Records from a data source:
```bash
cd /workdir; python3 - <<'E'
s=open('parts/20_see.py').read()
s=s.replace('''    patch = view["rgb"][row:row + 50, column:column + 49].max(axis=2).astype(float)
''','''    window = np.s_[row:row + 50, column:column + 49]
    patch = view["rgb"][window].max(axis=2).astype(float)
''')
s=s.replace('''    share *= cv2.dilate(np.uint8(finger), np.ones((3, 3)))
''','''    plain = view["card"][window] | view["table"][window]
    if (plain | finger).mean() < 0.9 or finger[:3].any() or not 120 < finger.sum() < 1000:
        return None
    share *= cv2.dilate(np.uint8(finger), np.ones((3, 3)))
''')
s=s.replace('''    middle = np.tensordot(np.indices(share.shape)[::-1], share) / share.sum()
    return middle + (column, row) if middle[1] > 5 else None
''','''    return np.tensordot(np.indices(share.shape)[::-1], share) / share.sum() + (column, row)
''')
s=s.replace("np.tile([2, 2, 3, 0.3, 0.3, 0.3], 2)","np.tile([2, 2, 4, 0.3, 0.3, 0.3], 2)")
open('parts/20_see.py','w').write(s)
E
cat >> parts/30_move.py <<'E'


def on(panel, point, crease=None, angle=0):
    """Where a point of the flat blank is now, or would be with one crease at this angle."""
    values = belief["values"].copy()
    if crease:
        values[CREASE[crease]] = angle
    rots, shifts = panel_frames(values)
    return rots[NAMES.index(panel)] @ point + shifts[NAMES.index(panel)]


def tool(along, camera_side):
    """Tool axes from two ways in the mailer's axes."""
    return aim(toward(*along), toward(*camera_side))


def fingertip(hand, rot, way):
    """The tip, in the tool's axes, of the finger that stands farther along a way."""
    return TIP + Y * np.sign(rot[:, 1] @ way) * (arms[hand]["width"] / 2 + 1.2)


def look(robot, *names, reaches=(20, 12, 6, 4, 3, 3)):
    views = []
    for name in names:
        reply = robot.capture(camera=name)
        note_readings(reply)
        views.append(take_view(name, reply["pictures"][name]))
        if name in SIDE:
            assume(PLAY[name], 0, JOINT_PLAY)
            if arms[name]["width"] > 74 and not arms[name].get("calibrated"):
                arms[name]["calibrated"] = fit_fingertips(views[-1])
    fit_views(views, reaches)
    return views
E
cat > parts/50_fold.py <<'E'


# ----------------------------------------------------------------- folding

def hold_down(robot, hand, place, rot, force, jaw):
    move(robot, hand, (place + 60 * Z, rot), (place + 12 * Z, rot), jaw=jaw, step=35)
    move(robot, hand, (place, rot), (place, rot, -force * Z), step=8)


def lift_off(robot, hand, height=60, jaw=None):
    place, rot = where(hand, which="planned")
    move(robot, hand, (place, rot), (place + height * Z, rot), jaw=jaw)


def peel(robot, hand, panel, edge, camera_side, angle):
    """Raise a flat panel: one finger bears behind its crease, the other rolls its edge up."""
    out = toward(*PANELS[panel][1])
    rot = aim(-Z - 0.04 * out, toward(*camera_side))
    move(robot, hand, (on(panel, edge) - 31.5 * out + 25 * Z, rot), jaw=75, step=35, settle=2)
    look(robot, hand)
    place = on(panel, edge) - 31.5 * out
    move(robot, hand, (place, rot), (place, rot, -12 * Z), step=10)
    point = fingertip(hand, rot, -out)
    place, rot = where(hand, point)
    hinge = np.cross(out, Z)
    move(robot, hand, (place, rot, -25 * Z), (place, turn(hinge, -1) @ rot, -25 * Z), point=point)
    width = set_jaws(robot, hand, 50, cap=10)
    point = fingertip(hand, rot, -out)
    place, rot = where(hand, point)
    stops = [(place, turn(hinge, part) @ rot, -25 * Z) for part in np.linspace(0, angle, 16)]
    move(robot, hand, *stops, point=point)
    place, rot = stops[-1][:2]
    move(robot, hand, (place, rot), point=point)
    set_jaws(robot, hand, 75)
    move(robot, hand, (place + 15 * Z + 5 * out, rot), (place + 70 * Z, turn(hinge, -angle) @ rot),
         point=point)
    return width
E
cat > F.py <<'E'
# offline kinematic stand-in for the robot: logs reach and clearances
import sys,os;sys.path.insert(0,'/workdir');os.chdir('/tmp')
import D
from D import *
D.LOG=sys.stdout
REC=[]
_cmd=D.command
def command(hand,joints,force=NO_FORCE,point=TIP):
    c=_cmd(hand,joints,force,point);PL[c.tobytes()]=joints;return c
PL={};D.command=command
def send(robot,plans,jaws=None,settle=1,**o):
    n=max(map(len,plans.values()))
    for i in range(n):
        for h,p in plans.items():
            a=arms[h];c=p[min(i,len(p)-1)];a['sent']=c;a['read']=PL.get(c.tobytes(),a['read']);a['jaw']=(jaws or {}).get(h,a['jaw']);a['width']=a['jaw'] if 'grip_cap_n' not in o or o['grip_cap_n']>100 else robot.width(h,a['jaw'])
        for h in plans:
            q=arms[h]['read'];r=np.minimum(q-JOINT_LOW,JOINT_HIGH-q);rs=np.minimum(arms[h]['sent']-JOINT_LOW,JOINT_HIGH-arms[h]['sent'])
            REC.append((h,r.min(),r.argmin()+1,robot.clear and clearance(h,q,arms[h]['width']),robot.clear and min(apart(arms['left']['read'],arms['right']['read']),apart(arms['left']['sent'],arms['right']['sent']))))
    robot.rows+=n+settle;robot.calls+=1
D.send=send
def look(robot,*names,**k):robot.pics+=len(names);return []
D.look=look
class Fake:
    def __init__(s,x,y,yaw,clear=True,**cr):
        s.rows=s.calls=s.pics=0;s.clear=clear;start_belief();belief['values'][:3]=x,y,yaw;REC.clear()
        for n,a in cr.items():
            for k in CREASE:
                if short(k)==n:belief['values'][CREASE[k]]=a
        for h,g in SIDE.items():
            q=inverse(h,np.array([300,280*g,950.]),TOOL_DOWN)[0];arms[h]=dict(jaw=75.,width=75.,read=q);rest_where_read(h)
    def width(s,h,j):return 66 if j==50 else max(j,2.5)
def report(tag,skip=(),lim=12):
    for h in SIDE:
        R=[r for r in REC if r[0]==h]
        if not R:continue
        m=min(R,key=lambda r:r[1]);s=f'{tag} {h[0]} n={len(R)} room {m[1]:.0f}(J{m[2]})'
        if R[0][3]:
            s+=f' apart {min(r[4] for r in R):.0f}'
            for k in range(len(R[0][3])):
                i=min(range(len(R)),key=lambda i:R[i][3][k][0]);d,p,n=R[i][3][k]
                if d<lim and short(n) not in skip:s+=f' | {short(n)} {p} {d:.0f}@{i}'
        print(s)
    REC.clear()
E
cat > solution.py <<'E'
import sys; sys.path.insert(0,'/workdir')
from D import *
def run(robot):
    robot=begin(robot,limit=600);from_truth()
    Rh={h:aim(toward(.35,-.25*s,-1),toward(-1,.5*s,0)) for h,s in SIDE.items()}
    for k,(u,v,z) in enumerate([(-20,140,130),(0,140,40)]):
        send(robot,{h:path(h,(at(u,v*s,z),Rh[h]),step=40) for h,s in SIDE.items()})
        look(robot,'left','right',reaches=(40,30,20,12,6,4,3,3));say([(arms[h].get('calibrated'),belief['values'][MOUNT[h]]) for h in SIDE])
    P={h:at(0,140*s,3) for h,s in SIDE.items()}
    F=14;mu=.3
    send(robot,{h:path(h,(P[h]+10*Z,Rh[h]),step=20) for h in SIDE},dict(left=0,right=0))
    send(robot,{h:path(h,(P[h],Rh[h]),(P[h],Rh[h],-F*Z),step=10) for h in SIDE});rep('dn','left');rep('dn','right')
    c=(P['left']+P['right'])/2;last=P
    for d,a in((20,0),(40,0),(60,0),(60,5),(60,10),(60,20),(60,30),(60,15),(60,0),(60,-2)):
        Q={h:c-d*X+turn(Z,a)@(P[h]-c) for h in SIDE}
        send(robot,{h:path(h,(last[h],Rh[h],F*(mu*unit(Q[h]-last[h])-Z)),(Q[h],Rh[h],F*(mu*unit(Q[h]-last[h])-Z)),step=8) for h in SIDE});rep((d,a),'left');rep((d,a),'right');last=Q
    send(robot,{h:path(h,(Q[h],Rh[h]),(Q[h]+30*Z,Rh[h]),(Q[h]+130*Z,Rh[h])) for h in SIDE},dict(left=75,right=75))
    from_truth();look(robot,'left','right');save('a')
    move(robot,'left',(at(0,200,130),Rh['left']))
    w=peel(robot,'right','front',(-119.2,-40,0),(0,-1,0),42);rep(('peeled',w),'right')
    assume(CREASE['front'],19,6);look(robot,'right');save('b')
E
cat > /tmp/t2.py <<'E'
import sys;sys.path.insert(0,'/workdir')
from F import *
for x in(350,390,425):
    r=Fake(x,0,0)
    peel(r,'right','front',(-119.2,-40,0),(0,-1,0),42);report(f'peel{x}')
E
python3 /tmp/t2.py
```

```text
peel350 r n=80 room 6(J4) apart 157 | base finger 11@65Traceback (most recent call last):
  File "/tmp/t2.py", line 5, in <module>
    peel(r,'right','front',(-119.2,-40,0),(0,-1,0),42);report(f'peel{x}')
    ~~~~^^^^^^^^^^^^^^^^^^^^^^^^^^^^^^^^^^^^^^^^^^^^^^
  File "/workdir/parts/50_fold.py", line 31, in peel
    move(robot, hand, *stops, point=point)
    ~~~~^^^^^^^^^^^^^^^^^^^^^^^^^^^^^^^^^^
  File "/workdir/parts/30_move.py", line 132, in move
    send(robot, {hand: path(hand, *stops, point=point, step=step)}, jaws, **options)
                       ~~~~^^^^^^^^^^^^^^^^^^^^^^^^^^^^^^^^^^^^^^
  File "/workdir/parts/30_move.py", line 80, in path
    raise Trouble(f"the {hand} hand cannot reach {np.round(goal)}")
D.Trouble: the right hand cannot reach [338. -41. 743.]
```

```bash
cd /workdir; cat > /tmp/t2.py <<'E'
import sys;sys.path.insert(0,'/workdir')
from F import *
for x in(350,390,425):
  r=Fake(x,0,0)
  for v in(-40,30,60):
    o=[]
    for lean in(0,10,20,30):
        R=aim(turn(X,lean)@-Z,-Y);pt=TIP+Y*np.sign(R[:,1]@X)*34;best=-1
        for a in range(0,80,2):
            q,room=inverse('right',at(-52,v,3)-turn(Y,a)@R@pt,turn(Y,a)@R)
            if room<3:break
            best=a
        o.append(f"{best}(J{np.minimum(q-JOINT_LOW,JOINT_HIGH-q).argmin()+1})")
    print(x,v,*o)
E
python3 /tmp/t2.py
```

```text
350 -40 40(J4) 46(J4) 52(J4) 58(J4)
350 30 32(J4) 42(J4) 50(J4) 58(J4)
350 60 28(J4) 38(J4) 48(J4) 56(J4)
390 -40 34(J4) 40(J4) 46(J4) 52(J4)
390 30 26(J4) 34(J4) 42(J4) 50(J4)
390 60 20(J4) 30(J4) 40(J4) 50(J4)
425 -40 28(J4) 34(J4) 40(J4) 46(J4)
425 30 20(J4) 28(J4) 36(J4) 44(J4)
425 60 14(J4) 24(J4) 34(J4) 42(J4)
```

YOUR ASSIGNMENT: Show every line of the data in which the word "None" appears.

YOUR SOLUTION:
        return None
    return middle + (column, row) if middle[1] > 5 else None
def on(panel, point, crease=None, angle=0):
def lift_off(robot, hand, height=60, jaw=None):
def send(robot,plans,jaws=None,settle=1,**o):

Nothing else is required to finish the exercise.